When I decided to jump on the bandwagon and write this list, a whole 30 seconds ago, it seemed like it should be quick and easy. Bang out a few things I’m thankful for, maybe slap in a few pictures, tag it and hit post. The problem is gratitude is not an emotion I’m very good at, either being on the giving or receiving end. It’s not that I’m an ingrate, I just feel like I sound insincere whenever I do try to express my gratitude to someone, so as a result I just tend not to do so verbally. Likewise, I have a love/hate relationship with being on the receiving end. Like everyone else, I do appreciate being appreciated, but at the same time it often makes me intensely uncomfortable. What does all this have to do with my list? Not much at all, it’s mostly just a way for me to stall while I decide what to include.
So, without further ado (in the obligatory cursive font):
What I’m Thankful For
Family and Friends
Of course, at the beginning of any list such as this you’re required by law, or at least social convention, to list your family and friends. Truth be told, even if it was required in order for me not to be thought of as a Horrible Human Being, I still would have included them in this position. Even though I’ve never been terribly close with any of my family, I do know that if I ever really need them, they’d be there for me, which is comforting to know. I have a handful of close friends who I can, and often do, go to and share way more personal information than is probably healthy for any of us, as well as a broader circle of friends that I can rely on to just hang out with and keep me entertained. And finally, of course, I have a wonderful, loving girlfriend who’s willing to put up with all of my quirks and eccentricities, who I can’t imagine being without.
Work
After having been unemployed for a year a couple years ago, having a steady job is not something I take for granted. Sure I complain as much as anyone about my boss, my salary, and the absolutely ridiculous vacation schedule, but the truth is I’m thankful to have a reliable job, with interesting work and people I enjoy working with.
House
One of the benefits of that steady job is that I was able to purchase a house. It’s nice to be on my own and independent again, even if it does come with a never ending stack of bills.
Technology
The only thing better than living in the year 2011 would be living ten years from now. Or ten years after that. Or ten years after that. You get the idea. I’m writing this blog on a custom Windows 7 PC, with photos from an Android smartphone, while listening to music in iTunes, downloading a game on Steam, and recording a show on my PVR (while my eReader waits patiently for me nearby). I’m a tech junkie, so I’m thankful to live in a time where we have so much cool tech to play with, but also to have the financial freedom to be able to afford to play with it.

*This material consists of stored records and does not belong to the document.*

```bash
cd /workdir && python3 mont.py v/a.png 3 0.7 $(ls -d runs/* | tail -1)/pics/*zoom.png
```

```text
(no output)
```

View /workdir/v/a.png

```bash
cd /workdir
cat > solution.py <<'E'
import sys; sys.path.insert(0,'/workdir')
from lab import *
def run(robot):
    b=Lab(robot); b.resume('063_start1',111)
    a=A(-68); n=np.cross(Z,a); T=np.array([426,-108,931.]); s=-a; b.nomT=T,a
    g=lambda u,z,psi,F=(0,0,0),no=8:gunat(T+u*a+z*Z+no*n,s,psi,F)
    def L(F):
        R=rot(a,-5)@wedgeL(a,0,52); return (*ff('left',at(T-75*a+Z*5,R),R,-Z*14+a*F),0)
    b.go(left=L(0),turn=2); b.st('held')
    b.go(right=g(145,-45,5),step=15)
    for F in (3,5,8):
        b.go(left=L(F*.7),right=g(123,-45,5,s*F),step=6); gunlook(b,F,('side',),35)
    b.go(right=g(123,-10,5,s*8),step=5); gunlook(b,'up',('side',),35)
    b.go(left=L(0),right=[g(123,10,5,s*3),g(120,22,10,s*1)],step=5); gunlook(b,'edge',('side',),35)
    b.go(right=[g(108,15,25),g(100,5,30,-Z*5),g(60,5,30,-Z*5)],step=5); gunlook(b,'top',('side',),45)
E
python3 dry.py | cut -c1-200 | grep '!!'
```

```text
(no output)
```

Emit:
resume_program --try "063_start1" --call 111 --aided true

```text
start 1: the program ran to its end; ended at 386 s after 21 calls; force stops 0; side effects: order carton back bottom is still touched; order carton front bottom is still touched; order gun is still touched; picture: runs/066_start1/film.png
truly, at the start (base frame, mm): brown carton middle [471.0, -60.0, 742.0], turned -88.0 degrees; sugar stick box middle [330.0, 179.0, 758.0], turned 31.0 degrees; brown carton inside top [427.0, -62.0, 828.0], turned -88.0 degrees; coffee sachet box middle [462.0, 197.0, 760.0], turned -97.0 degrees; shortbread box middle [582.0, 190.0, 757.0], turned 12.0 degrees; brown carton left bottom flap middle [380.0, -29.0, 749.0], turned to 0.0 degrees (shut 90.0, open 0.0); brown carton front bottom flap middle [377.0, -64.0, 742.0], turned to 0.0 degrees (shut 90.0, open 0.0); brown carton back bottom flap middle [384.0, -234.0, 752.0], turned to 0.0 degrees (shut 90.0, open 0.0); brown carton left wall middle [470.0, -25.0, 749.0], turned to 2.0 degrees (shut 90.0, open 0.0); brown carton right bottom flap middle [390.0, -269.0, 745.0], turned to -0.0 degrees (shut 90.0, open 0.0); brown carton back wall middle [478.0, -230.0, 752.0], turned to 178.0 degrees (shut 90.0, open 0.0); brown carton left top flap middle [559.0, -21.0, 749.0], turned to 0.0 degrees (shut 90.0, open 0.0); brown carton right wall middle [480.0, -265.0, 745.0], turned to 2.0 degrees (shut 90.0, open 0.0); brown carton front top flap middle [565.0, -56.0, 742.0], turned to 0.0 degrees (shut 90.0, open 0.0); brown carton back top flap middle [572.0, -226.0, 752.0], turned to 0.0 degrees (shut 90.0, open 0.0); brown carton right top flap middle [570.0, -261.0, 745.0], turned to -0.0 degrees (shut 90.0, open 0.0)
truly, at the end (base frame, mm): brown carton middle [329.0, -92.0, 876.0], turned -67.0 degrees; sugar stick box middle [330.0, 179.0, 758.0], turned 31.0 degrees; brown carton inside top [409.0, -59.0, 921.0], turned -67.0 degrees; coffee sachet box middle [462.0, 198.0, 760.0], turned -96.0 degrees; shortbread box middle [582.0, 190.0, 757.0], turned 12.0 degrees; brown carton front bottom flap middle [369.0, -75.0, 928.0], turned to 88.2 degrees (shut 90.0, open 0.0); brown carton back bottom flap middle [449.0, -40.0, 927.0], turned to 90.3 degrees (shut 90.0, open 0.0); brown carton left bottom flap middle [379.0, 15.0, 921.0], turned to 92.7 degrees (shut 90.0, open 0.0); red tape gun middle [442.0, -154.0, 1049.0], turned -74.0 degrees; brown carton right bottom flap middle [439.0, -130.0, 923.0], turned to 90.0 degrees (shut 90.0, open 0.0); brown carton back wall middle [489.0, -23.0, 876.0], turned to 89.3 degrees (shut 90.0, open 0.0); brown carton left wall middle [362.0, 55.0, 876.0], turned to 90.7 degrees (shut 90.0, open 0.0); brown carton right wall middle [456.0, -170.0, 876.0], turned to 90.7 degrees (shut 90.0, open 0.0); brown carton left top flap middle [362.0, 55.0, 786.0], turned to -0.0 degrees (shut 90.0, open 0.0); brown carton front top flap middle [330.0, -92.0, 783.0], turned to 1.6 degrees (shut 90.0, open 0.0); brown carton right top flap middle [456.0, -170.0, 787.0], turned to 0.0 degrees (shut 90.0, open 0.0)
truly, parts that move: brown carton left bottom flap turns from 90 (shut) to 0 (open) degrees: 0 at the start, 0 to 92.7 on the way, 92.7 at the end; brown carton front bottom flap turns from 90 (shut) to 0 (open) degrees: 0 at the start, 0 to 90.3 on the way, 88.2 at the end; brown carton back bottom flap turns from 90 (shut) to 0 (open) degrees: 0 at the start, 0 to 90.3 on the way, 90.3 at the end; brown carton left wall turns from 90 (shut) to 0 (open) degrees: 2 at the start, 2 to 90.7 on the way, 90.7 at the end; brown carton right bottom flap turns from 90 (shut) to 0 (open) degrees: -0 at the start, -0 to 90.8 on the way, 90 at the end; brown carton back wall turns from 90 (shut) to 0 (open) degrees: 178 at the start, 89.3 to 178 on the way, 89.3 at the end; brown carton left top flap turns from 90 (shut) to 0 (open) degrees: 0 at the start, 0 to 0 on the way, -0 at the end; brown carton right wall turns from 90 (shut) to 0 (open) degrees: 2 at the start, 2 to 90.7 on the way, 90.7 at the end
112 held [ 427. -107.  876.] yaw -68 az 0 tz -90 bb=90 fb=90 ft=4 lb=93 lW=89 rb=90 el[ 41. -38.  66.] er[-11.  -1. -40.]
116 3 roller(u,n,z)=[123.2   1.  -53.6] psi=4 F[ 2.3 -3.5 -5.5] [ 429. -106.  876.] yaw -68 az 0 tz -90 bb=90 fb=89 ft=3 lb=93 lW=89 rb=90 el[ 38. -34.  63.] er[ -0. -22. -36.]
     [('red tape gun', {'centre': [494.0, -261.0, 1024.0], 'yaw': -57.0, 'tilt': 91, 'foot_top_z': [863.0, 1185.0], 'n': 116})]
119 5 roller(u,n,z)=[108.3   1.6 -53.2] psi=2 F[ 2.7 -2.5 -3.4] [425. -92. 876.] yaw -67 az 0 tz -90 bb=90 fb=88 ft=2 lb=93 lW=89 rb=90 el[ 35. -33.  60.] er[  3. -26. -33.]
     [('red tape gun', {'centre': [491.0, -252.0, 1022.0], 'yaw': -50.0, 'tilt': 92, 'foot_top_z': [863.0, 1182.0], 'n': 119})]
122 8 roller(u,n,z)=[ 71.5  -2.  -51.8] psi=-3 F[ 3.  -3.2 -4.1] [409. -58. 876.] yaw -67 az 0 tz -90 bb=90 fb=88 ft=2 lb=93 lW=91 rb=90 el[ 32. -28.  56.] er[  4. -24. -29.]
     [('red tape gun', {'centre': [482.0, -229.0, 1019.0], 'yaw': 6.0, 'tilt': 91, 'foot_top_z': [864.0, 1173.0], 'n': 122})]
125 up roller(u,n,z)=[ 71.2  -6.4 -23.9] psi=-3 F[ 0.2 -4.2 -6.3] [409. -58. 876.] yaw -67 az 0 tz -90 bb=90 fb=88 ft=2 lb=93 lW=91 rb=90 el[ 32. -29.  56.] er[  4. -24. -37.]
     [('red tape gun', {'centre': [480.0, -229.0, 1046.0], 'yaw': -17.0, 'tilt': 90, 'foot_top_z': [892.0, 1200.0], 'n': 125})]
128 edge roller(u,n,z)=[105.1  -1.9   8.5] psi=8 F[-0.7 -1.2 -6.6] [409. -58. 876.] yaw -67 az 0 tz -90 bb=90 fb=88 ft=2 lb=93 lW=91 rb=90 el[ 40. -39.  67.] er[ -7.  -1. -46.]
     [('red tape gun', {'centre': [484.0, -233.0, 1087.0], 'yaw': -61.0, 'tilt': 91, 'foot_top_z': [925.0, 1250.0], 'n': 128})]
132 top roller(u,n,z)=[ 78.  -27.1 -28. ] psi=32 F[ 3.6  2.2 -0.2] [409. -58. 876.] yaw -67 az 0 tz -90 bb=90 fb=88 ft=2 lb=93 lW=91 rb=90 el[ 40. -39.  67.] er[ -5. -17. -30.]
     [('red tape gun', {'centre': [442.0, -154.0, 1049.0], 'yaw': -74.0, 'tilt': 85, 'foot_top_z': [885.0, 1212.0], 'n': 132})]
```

People, prosperity, shelter. Check, check, check. A frivolous one just to keep things interesting. Check. Looks like that’s about it for my list. I know it’s full clichés, but that doesn’t make it any less heartfelt (see, there I go questioning my own sincerity again). Regardless, that’s all I’ve got for today. I hope you have a great long weekend (and if you’re not in Canada, feel free to defer those wishes until your next long weekend rolls around).